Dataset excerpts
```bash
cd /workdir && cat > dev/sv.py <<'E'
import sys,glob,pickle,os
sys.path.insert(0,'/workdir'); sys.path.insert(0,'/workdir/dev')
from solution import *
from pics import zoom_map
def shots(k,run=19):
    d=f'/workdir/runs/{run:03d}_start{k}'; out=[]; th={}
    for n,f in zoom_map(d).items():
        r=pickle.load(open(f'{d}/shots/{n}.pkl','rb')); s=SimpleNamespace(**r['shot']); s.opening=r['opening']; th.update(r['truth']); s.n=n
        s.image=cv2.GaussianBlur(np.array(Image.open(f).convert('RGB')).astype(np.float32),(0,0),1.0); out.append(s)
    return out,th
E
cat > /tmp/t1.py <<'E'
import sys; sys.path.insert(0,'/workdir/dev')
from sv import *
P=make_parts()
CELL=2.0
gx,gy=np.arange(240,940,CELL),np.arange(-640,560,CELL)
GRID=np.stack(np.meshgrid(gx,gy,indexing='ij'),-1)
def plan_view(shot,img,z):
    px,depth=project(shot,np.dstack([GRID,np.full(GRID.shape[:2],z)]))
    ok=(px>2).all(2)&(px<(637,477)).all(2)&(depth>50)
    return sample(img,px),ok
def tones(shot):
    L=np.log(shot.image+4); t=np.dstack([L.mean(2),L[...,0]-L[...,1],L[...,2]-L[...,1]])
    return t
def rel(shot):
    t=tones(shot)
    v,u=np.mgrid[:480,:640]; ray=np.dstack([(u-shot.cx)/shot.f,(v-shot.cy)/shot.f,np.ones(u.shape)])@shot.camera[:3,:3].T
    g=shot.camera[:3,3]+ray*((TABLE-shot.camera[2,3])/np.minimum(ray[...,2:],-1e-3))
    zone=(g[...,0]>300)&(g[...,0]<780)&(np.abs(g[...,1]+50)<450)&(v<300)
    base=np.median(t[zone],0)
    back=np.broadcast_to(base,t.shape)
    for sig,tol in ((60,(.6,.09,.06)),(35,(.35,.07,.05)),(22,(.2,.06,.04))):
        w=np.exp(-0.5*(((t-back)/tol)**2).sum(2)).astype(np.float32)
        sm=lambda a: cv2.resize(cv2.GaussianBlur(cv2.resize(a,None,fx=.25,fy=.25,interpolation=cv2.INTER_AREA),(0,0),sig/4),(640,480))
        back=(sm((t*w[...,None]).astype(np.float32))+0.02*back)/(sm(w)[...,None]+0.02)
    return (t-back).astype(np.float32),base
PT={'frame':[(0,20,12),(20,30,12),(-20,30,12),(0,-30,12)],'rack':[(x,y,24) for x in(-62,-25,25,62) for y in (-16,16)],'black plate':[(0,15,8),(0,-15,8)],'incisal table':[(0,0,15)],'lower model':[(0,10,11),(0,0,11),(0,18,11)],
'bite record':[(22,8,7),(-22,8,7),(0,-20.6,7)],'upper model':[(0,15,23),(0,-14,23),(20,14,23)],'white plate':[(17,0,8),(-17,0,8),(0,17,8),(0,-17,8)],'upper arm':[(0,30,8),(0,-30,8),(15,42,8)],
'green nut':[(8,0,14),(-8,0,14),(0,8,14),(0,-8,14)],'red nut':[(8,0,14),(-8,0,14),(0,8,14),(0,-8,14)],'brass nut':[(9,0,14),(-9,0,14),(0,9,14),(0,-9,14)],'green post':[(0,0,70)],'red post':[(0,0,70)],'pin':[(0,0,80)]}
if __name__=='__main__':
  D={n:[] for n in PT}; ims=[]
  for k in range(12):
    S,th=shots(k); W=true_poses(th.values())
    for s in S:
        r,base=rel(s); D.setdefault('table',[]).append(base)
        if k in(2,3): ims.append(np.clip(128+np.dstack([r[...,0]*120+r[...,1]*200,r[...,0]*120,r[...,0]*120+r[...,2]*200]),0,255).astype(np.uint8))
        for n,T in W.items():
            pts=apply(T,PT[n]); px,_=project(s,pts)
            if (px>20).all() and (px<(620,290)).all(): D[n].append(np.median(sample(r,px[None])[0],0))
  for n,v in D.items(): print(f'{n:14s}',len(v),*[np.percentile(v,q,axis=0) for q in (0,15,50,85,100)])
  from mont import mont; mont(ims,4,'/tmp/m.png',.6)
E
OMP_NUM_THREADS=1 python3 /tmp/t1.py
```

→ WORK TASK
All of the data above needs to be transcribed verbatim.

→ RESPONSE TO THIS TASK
```bash
cd /workdir && cat > dev/sv.py <<'E'
import sys,glob,pickle,os
sys.path.insert(0,'/workdir'); sys.path.insert(0,'/workdir/dev')
from solution import *
from pics import zoom_map
def shots(k,run=19):
    d=f'/workdir/runs/{run:03d}_start{k}'; out=[]; th={}
    for n,f in zoom_map(d).items():
        r=pickle.load(open(f'{d}/shots/{n}.pkl','rb')); s=SimpleNamespace(**r['shot']); s.opening=r['opening']; th.update(r['truth']); s.n=n
        s.image=cv2.GaussianBlur(np.array(Image.open(f).convert('RGB')).astype(np.float32),(0,0),1.0); out.append(s)
    return out,th
E
cat > /tmp/t1.py <<'E'
import sys; sys.path.insert(0,'/workdir/dev')
from sv import *
P=make_parts()
CELL=2.0
gx,gy=np.arange(240,940,CELL),np.arange(-640,560,CELL)
GRID=np.stack(np.meshgrid(gx,gy,indexing='ij'),-1)
def plan_view(shot,img,z):
    px,depth=project(shot,np.dstack([GRID,np.full(GRID.shape[:2],z)]))
    ok=(px>2).all(2)&(px<(637,477)).all(2)&(depth>50)
    return sample(img,px),ok
def tones(shot):
    L=np.log(shot.image+4); t=np.dstack([L.mean(2),L[...,0]-L[...,1],L[...,2]-L[...,1]])
    return t
def rel(shot):
    t=tones(shot)
    v,u=np.mgrid[:480,:640]; ray=np.dstack([(u-shot.cx)/shot.f,(v-shot.cy)/shot.f,np.ones(u.shape)])@shot.camera[:3,:3].T
    g=shot.camera[:3,3]+ray*((TABLE-shot.camera[2,3])/np.minimum(ray[...,2:],-1e-3))
    zone=(g[...,0]>300)&(g[...,0]<780)&(np.abs(g[...,1]+50)<450)&(v<300)
    base=np.median(t[zone],0)
    back=np.broadcast_to(base,t.shape)
    for sig,tol in ((60,(.6,.09,.06)),(35,(.35,.07,.05)),(22,(.2,.06,.04))):
        w=np.exp(-0.5*(((t-back)/tol)**2).sum(2)).astype(np.float32)
        sm=lambda a: cv2.resize(cv2.GaussianBlur(cv2.resize(a,None,fx=.25,fy=.25,interpolation=cv2.INTER_AREA),(0,0),sig/4),(640,480))
        back=(sm((t*w[...,None]).astype(np.float32))+0.02*back)/(sm(w)[...,None]+0.02)
    return (t-back).astype(np.float32),base
PT={'frame':[(0,20,12),(20,30,12),(-20,30,12),(0,-30,12)],'rack':[(x,y,24) for x in(-62,-25,25,62) for y in (-16,16)],'black plate':[(0,15,8),(0,-15,8)],'incisal table':[(0,0,15)],'lower model':[(0,10,11),(0,0,11),(0,18,11)],
'bite record':[(22,8,7),(-22,8,7),(0,-20.6,7)],'upper model':[(0,15,23),(0,-14,23),(20,14,23)],'white plate':[(17,0,8),(-17,0,8),(0,17,8),(0,-17,8)],'upper arm':[(0,30,8),(0,-30,8),(15,42,8)],
'green nut':[(8,0,14),(-8,0,14),(0,8,14),(0,-8,14)],'red nut':[(8,0,14),(-8,0,14),(0,8,14),(0,-8,14)],'brass nut':[(9,0,14),(-9,0,14),(0,9,14),(0,-9,14)],'green post':[(0,0,70)],'red post':[(0,0,70)],'pin':[(0,0,80)]}
if __name__=='__main__':
  D={n:[] for n in PT}; ims=[]
  for k in range(12):
    S,th=shots(k); W=true_poses(th.values())
    for s in S:
        r,base=rel(s); D.setdefault('table',[]).append(base)
        if k in(2,3): ims.append(np.clip(128+np.dstack([r[...,0]*120+r[...,1]*200,r[...,0]*120,r[...,0]*120+r[...,2]*200]),0,255).astype(np.uint8))
        for n,T in W.items():
            pts=apply(T,PT[n]); px,_=project(s,pts)
            if (px>20).all() and (px<(620,290)).all(): D[n].append(np.median(sample(r,px[None])[0],0))
  for n,v in D.items(): print(f'{n:14s}',len(v),*[np.percentile(v,q,axis=0) for q in (0,15,50,85,100)])
  from mont import mont; mont(ims,4,'/tmp/m.png',.6)
E
OMP_NUM_THREADS=1 python3 /tmp/t1.py
```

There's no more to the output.